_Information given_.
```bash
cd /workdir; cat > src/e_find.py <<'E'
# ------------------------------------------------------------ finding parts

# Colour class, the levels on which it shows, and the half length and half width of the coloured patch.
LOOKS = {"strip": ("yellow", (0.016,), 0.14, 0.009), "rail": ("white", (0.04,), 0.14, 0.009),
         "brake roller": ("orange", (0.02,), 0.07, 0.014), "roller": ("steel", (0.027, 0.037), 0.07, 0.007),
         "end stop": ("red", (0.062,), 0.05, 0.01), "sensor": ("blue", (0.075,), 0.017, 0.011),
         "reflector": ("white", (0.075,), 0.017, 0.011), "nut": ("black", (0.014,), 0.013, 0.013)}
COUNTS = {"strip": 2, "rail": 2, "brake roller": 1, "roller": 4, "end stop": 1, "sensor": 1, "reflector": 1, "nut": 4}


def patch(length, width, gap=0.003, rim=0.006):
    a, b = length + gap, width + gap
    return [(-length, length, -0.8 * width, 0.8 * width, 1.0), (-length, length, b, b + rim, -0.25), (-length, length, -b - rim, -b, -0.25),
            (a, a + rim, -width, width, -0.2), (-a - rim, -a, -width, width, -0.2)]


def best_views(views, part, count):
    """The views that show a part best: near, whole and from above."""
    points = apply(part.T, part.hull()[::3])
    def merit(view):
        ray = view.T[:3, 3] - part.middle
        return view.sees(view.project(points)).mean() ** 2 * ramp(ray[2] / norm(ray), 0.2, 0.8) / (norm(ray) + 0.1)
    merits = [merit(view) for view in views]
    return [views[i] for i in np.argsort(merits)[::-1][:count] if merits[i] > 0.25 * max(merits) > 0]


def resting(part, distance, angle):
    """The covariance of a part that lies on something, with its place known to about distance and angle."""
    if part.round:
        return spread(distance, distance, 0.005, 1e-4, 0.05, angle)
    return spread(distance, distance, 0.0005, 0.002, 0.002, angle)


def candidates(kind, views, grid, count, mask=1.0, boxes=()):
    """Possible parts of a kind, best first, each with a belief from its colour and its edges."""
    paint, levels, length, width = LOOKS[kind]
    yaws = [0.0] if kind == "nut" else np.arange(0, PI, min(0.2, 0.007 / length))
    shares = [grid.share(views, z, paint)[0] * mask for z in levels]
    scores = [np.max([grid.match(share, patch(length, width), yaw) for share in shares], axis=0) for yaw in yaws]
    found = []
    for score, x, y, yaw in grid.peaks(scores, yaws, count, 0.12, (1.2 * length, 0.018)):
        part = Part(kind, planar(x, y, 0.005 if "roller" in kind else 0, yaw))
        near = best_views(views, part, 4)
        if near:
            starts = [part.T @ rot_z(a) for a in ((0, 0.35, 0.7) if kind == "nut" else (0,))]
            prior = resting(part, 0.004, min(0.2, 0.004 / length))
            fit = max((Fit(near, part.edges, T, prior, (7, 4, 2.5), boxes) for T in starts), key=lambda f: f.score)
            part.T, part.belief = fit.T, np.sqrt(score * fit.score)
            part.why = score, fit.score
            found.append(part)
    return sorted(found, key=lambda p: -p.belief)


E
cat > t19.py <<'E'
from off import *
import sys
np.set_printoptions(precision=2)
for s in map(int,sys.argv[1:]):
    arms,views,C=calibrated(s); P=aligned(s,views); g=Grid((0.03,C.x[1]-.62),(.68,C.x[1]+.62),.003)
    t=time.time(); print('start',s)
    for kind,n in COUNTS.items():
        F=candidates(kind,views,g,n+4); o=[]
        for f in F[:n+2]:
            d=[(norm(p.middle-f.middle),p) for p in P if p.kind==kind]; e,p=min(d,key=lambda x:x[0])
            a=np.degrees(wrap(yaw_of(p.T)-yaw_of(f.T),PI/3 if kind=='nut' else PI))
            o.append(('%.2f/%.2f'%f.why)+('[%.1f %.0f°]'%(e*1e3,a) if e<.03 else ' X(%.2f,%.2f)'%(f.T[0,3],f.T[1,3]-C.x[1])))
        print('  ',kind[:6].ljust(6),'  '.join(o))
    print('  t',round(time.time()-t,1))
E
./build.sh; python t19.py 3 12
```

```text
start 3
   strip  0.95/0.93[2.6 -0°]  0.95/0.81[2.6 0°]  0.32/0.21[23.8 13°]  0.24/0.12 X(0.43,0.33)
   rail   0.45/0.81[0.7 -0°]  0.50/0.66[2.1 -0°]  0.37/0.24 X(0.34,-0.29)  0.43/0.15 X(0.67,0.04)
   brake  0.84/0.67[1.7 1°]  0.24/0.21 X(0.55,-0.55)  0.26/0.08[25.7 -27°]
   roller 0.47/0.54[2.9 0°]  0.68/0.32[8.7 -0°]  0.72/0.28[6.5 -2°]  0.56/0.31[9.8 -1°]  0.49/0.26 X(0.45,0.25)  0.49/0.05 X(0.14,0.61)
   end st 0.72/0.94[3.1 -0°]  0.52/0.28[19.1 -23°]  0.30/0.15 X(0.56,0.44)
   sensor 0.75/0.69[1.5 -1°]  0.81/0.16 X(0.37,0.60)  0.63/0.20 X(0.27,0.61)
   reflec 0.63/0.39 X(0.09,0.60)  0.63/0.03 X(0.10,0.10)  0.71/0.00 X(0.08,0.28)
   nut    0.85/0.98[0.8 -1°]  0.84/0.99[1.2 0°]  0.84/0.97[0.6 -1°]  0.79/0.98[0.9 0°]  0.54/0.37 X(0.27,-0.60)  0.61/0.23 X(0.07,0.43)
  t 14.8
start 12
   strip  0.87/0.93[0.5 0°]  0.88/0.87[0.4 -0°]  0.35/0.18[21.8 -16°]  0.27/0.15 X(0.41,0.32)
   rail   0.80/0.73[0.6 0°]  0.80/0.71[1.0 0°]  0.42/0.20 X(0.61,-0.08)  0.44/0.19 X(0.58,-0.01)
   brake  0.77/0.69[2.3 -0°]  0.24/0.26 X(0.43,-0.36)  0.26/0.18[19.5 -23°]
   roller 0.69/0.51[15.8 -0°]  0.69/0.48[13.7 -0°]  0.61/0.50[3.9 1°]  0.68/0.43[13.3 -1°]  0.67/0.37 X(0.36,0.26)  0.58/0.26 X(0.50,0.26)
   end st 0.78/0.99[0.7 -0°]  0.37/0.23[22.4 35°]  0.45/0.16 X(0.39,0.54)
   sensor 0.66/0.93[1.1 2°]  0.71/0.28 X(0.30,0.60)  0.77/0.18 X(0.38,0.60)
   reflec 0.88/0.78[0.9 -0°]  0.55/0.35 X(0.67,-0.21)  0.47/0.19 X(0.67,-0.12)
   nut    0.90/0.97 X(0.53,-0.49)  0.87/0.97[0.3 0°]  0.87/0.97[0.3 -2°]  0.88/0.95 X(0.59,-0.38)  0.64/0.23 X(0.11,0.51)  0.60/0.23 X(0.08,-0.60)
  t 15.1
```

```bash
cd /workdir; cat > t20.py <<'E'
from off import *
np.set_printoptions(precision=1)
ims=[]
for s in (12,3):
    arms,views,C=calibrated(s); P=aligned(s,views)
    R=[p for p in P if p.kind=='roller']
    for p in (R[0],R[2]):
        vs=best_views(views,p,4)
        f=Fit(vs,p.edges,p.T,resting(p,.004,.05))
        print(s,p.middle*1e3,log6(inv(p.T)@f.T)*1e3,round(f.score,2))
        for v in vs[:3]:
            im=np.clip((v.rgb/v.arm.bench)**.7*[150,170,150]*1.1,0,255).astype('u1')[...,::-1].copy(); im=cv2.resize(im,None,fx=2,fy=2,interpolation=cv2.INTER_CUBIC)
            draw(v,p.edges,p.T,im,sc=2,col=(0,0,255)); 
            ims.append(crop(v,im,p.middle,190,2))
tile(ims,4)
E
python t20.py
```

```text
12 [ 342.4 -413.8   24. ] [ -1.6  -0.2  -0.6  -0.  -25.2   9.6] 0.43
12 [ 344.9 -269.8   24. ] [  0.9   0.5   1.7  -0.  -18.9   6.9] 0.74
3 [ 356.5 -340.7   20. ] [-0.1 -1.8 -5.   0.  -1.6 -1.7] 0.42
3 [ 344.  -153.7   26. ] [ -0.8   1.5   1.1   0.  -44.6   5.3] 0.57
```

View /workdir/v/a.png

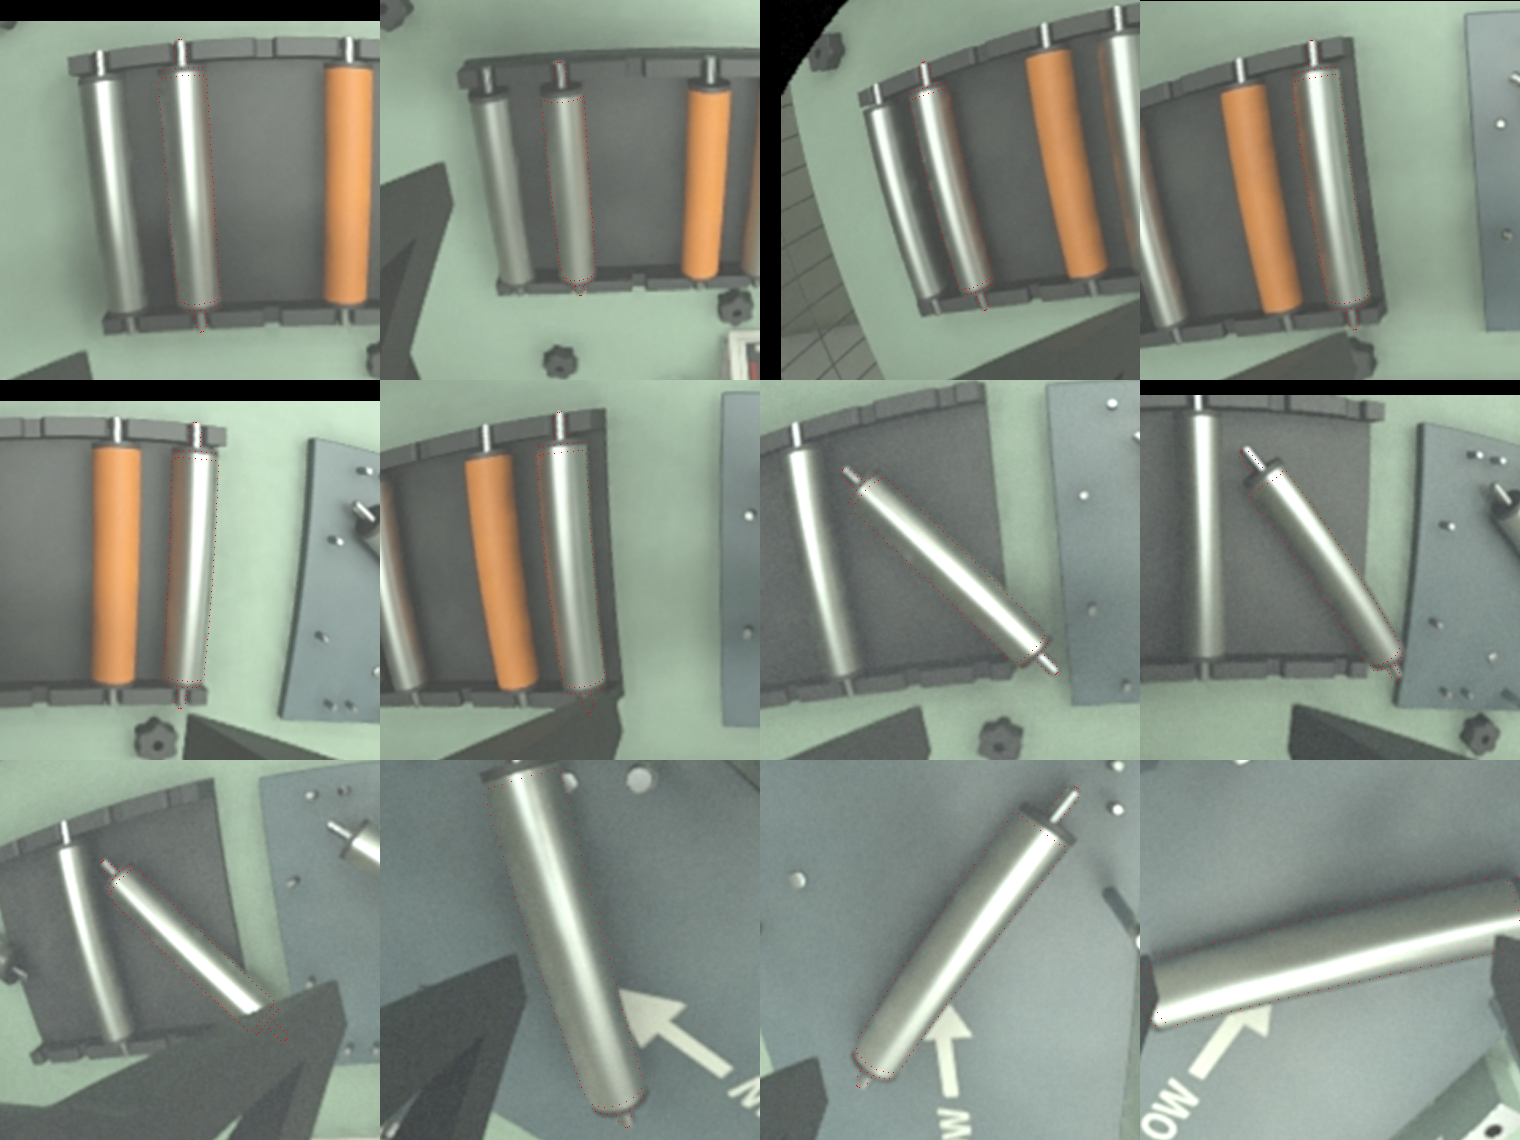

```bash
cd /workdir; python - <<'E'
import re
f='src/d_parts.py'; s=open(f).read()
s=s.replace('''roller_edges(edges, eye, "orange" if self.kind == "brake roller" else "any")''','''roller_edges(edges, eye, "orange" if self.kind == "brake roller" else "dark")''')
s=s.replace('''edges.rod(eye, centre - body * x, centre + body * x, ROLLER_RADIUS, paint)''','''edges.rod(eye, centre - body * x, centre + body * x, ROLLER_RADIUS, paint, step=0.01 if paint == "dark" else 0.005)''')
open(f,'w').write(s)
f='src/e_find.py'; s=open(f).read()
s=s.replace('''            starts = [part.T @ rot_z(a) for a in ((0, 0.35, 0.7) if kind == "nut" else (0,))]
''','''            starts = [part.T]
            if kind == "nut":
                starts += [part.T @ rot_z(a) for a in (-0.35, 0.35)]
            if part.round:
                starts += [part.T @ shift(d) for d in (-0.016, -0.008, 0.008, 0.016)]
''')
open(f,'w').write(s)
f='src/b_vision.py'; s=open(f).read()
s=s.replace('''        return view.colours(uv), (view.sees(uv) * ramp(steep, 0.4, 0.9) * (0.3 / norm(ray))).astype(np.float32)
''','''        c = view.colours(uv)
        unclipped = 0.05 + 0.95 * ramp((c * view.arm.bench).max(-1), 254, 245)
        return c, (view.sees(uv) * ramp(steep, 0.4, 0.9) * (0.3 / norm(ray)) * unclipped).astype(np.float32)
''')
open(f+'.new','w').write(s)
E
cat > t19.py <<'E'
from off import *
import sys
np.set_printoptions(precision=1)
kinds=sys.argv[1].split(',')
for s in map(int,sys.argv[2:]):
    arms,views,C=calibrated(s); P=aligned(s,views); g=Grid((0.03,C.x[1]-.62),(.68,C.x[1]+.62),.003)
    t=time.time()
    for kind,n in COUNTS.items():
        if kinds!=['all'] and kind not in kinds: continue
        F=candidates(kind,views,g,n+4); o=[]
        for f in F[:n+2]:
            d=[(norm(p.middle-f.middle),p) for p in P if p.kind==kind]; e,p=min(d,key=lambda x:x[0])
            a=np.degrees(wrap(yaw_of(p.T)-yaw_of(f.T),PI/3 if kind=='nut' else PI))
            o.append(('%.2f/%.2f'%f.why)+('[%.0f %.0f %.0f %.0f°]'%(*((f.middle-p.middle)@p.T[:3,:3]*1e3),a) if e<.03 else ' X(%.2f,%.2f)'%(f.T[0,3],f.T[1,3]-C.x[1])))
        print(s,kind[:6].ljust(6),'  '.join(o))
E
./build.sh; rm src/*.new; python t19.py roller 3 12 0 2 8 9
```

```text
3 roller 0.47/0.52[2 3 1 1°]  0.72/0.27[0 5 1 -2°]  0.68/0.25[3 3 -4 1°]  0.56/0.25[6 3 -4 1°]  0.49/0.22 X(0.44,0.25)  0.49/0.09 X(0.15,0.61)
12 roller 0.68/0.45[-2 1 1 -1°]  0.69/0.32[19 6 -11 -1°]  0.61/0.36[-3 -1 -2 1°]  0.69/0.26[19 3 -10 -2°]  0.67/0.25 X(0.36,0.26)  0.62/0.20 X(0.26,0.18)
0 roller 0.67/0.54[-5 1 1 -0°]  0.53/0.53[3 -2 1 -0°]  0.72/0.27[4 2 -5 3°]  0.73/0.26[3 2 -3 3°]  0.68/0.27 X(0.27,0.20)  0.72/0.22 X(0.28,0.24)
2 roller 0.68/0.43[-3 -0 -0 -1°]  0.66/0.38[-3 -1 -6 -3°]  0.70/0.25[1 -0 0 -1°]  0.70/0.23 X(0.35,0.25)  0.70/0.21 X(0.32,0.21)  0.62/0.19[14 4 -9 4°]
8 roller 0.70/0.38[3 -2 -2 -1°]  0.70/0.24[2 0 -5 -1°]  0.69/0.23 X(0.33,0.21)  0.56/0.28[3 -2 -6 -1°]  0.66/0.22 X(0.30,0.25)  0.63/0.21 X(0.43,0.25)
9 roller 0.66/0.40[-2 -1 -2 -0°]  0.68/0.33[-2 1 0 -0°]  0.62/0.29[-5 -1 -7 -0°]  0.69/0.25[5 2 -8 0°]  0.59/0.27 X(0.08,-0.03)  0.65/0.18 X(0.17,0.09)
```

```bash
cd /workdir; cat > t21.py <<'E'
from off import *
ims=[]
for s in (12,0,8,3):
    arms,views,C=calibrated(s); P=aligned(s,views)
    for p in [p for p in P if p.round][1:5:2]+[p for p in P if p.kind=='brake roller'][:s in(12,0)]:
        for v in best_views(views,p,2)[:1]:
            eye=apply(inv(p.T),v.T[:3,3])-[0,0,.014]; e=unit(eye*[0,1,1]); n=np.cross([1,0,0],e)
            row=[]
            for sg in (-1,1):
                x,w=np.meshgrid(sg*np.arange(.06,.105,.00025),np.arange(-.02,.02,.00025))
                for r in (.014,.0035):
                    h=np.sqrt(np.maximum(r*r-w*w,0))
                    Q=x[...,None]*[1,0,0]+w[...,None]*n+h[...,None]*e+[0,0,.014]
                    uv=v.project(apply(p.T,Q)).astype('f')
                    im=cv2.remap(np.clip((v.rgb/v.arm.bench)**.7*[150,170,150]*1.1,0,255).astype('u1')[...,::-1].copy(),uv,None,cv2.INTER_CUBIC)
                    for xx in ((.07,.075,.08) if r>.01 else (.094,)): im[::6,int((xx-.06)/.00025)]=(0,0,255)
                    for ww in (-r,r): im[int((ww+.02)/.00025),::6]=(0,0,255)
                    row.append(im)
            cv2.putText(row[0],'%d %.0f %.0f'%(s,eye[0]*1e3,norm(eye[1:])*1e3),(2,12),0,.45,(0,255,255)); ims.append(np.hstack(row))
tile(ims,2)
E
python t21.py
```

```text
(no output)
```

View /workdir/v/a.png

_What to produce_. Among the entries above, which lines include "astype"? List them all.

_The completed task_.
            im=np.clip((v.rgb/v.arm.bench)**.7*[150,170,150]*1.1,0,255).astype('u1')[...,::-1].copy(); im=cv2.resize(im,None,fx=2,fy=2,interpolation=cv2.INTER_CUBIC)
s=s.replace('''        return view.colours(uv), (view.sees(uv) * ramp(steep, 0.4, 0.9) * (0.3 / norm(ray))).astype(np.float32)
        return c, (view.sees(uv) * ramp(steep, 0.4, 0.9) * (0.3 / norm(ray)) * unclipped).astype(np.float32)
                    uv=v.project(apply(p.T,Q)).astype('f')
                    im=cv2.remap(np.clip((v.rgb/v.arm.bench)**.7*[150,170,150]*1.1,0,255).astype('u1')[...,::-1].copy(),uv,None,cv2.INTER_CUBIC)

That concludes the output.